Он вышел встречать меня самолично. Камзол, кафтан, какая разница? Лицо закрывала деревянная, по-клоунски изукрашенная карнавальная маска. На ней блестели бусинки жемчуга, место глаз занимали розовые сапфиры. Даже в такой мелочи доходяга хотел выделиться.
Быть не как все.
Я смотрел на него и видел таким, каким ему хотелось бы быть. Он стискивал в руках Кисть Мироздания — изумрудный, блещущий золотом посох.
Я поднялся, отряхнув штаны, сделал ему шаг навстречу. Художник молчал, хотя его разрывало разразиться тирадой, спеть панегирик в собственную честь.
Героизм бурлил в моих венах, не давая сделать и шага назад. Словно готовая обрушиться комета, я рванул ему навстречу. Казалось, что с каждым шагом я разрастаюсь до небывалых размеров. Под ногами хрустела мраморная плита, дрожали некогда крепкие, непокорные стены — словно само мое появление здесь внесло сумятицу в душу художника. Мерзавец не ожидал встретить меня в своем маленьком, укромном, нарисованном только для него уголке.
Огромными, размером с булыжник, кулаками я метил в его голову. Стоявший столбом до того противник пришел в движение, словно часовой механизм. В нем не было ни ловкости, ни силы, ни проворства — была лишь абсолютная точность.
Посох отбил мою атаку, врезался в брюхо, заставил согнуться. Словно мне на плечи рухнула вся тяжесть мира, я разом потерял контроль над руками — ослабленные, они обвисли, словно плети. Вонзив посох в пол, используя его как рычаг, художник врезался в меня обеими ногами, отшвырнув мою тушу, словно игрушку.

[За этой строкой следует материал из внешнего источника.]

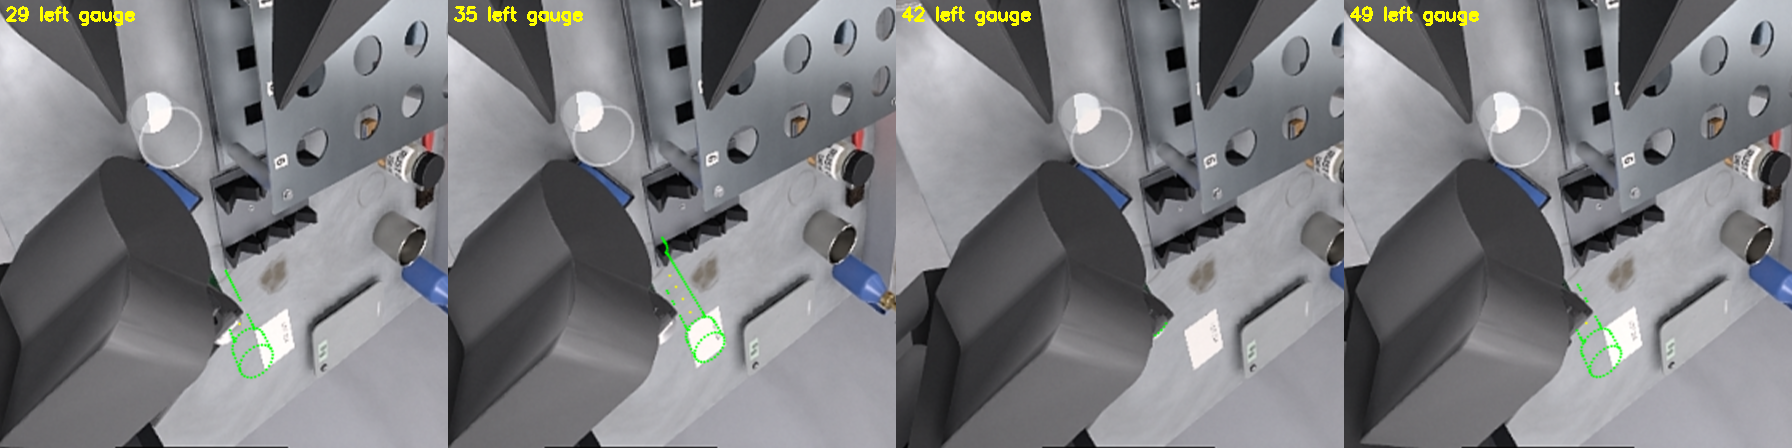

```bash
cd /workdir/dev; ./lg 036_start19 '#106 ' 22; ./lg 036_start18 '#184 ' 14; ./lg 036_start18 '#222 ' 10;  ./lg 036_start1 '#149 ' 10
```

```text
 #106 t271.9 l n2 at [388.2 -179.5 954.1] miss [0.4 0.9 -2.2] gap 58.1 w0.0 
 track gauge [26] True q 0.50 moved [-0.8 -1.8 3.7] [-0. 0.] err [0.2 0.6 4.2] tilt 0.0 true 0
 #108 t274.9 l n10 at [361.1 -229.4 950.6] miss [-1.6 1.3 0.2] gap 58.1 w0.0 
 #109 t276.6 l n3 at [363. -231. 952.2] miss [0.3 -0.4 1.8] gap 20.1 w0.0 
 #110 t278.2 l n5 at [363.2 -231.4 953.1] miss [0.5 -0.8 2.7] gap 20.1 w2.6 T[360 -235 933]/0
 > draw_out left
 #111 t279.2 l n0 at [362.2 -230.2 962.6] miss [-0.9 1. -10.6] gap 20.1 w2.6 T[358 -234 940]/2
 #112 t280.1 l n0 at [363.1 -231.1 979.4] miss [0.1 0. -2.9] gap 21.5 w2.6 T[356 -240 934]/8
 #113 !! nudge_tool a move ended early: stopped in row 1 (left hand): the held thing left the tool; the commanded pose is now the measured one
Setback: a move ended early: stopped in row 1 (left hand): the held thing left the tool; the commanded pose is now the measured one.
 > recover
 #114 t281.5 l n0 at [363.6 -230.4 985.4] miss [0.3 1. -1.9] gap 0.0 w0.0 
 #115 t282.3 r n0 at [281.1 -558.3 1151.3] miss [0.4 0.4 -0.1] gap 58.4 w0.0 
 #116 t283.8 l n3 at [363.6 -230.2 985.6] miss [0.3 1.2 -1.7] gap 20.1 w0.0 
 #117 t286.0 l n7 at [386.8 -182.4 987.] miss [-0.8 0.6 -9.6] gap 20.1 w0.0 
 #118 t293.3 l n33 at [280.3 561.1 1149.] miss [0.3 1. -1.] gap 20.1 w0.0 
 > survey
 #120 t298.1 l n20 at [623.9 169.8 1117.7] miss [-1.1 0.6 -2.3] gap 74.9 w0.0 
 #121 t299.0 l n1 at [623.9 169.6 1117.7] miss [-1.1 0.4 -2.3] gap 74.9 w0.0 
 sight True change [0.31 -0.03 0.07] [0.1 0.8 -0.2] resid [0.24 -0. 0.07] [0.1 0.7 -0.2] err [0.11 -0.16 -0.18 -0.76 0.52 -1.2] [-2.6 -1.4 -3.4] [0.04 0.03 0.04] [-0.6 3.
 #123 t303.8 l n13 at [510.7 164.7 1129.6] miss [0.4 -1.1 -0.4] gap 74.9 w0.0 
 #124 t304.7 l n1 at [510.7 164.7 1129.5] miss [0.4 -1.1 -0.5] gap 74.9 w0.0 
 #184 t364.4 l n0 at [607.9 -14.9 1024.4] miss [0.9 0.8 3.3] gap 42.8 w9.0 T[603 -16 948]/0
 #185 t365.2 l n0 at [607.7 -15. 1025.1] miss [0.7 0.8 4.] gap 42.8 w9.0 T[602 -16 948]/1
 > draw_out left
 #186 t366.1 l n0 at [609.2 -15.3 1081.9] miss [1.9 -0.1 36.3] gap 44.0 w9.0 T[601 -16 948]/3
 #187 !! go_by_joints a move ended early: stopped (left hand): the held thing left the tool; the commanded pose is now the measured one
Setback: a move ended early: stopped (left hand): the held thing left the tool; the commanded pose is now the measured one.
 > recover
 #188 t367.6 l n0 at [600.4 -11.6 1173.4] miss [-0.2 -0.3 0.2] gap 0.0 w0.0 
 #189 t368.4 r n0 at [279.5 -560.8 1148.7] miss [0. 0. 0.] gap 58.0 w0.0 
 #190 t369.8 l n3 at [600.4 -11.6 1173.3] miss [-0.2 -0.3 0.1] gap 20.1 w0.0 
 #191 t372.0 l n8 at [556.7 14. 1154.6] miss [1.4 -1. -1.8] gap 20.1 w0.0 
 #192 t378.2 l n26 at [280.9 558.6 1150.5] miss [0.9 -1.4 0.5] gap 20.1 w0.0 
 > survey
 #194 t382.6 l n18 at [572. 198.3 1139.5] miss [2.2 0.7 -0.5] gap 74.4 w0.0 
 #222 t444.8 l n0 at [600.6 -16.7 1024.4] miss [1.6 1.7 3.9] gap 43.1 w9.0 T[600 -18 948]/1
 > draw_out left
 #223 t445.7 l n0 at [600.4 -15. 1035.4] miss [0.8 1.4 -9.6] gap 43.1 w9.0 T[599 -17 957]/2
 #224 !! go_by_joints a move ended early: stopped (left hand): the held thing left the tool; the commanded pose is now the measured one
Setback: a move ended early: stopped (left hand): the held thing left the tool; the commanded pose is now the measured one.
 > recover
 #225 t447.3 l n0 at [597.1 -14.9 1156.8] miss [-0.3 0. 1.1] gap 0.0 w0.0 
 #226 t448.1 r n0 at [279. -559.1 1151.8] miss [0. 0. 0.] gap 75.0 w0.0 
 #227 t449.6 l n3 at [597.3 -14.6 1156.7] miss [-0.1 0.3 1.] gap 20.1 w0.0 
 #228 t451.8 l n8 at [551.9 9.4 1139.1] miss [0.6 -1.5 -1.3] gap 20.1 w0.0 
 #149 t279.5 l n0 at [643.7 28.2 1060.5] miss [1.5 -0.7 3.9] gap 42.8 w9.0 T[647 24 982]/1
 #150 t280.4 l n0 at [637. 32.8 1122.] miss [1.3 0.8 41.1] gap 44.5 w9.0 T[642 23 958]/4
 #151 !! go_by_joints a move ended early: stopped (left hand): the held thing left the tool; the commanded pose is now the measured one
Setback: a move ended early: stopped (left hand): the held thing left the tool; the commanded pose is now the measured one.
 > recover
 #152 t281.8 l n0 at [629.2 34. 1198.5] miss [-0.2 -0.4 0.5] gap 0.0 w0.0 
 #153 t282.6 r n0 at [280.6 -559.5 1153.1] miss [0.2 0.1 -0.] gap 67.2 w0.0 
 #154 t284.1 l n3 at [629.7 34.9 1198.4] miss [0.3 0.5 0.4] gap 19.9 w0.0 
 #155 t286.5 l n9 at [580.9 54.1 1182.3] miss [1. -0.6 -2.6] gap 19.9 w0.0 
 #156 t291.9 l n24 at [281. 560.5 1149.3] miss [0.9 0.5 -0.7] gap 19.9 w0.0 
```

Меня бросило — мячом я заскакал по плитам пола. Осколки больно вгрызались в спину, бока и живот, руками же я прикрыл лицо и голову. Вовремя.
Не желая дать мне и мгновения на то, чтобы встать, мерзавец изобразил прямо надо мной меня же самого. Бледную, лишь издалека похожую копию, но столь же целеустремленную, как я сам.
Рисованный Рысев обрушил мне на голову стиснутых замком рук удар.
У меня зазвенело в ушах: больно же, блин! Нет, я, конечно, люблю, дивясь собственной глупости, отвесить себе пару ментальных тумаков, но не до такой же степени!
Кубарем покатился, уходя от спешащих раздавить меня ног.
Рисованный я почти и не походил на самого себя. Руки-линии, пальцы-мазки, вместо лица какая-то расплывчатая, похожая на голову лишь очертаниями блямба.
Цветом мой портрет наградили самым невзрачным — бежевым.
Я поймал рисунок захватом ног, словно ножницами, рывком повалил наземь, тотчас же оказавшись сверху. Впечатал паскуднику хорошего люля прямо в то, что у него было вместо лица. Увидеть кровь я не надеялся, а потому не жалел сил. Рисунок должен был оставаться рисунком, и никак иначе.
Меня, словно непослушника, резко дернули за шкирку — затрещала, разрываясь по швам, свеженькая рубаха. Щеки тотчас же ощутили на себе вкус мокро хлещущих пощечин.
Словно меня кто-то желал привести в чувство.
Я искал того нахала, что смел держать меня, словно нашкодившего котенка: и для этого недруга припас парочку малоприятных сюрпризов.